In the Cajamarca region you can find countless examples of pre-Hispanic archaeological sites, breathtaking landscapes, and colonial architecture. In 1532, the Battle of Cajamarca took place right there, and it marked the Spanish victory over the Inca Empire.
Going back to the beginnings of the Cajamarca culture, it began to flourish during the first millennium AD. The city of Cajamarca is situated on an inter-Andean valley at 2750 m. The valley is irrigated by the rivers Chonta, San Lucas, and Maschon. The etymology of the name Kasha Marka (sometimes spelled Qasamarka or Cashamarka) is uncertain. Some believe that it may mean "town of thorns," while others think it combines the Quechua words "kasha" and "marca" (cold and place).
The Legacy of Cajamarca Culture
For more than 2,000 years, the city was occupied by several cultures. In nearby archaeological sites (such as Kuntur Wasi and Cumbe Mayo), there can be seen traces of various pre-Chavin cultures.

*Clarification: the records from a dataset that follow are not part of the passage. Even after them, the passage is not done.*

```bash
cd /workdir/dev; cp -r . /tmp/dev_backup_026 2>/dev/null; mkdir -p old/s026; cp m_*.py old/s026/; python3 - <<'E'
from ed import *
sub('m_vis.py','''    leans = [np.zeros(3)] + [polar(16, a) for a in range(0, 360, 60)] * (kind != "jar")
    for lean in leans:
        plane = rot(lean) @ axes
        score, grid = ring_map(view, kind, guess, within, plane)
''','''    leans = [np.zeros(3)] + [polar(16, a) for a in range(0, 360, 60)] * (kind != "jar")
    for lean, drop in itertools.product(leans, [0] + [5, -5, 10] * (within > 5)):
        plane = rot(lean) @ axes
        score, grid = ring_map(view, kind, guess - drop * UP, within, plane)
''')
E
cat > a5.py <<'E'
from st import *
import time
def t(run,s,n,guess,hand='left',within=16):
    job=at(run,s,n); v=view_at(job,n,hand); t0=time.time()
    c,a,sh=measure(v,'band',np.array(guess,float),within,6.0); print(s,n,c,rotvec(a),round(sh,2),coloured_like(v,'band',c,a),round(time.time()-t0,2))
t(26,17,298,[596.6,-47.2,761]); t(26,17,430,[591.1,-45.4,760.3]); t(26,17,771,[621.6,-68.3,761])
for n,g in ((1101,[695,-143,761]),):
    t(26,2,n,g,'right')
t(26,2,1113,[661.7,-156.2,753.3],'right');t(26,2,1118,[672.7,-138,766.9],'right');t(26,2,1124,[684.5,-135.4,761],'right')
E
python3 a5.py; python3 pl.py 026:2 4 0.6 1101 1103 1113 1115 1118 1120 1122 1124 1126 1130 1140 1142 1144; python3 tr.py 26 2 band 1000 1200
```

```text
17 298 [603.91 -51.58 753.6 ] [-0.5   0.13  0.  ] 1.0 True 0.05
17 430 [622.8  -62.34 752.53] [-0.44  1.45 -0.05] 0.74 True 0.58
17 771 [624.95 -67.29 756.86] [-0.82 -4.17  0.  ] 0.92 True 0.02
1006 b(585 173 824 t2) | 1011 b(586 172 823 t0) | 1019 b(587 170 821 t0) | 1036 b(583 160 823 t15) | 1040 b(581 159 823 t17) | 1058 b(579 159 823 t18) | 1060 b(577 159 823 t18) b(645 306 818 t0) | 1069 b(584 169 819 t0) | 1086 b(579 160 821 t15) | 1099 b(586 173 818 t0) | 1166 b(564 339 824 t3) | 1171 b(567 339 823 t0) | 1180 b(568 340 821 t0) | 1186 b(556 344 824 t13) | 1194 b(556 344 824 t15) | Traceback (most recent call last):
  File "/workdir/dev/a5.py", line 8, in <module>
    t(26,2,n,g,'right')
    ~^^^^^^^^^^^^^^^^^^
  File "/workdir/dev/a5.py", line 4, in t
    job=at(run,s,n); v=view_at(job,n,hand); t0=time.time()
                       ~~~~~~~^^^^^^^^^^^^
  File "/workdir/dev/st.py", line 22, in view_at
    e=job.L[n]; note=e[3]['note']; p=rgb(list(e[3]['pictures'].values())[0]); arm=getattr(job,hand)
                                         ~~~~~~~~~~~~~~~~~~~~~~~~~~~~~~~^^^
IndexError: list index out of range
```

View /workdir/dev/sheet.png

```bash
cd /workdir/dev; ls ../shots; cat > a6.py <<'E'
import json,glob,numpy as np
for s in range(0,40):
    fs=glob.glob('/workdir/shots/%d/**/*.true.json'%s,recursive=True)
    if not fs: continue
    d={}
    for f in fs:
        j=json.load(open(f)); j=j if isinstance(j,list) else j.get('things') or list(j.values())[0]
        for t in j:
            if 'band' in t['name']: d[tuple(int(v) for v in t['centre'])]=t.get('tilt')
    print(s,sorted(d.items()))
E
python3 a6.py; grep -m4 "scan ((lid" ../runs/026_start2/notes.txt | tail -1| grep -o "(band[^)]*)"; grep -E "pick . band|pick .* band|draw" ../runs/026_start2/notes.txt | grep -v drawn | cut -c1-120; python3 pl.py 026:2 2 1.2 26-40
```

Cajamarca art has an unbroken stylistic continuity from around 200 BCE until the Spanish conquest in the mid-1500s. If we take into account the series of expansions of their powerful neighbors in this area, it is remarkable that they managed to preserve their artistic expression. This expression is mostly characterized by ceramics made with white kaolin paste.
Cajamarca ceramics achieved their most extensive distribution and highest prestige in 700-900 CE during the Middle Cajamarca phase. Ceramics from this period have been found in many Wari Sites (as far as Pikillacta in the Cusco region). The construction of a large terraced mountain city-fortress of Cerro Chepen is attributed to a joint effort between Cajamarca and Wari polities.
As for the Cajamarca cutlery, it was distinctive and had a wide distribution, being recognized as a prestige ware in the region. The first Cajamarca ceramics that were made between 200 BCE and 200 CE were primarily found in the Cajamarca Basin.
During the period of early Cajamarca ceramics (200-450 CE), the cutlery had more diverse and complex decorations and was distributed extensively. These ceramics were found on the Pacific and Amazonian sides of the Andes and the North Highlands.
Final Cajamarca Phase
The number of settlements started dropping with the collapse of Wari influence in the region. However, by the Final Cajamarca phase (1250-1532 AD), they gradually increased, and Cajamarca maintained its prestige. The Cajamarca settlement centers, such as Santa Delia (Cajamarca Valley) and Tantarica or Guzmango Viejo to the coast in the west became large (more than 20 ha). More remnants of elite residential units as well as the largest number of fine ceramics are found in this region than in any other early Cajamarca site.
Between 1463 and 1471, Inca generals Ccapac Yupanqui and Tupac Inca Yupanqui conquered and integrated the city of Cajamarca to the Inca Empire.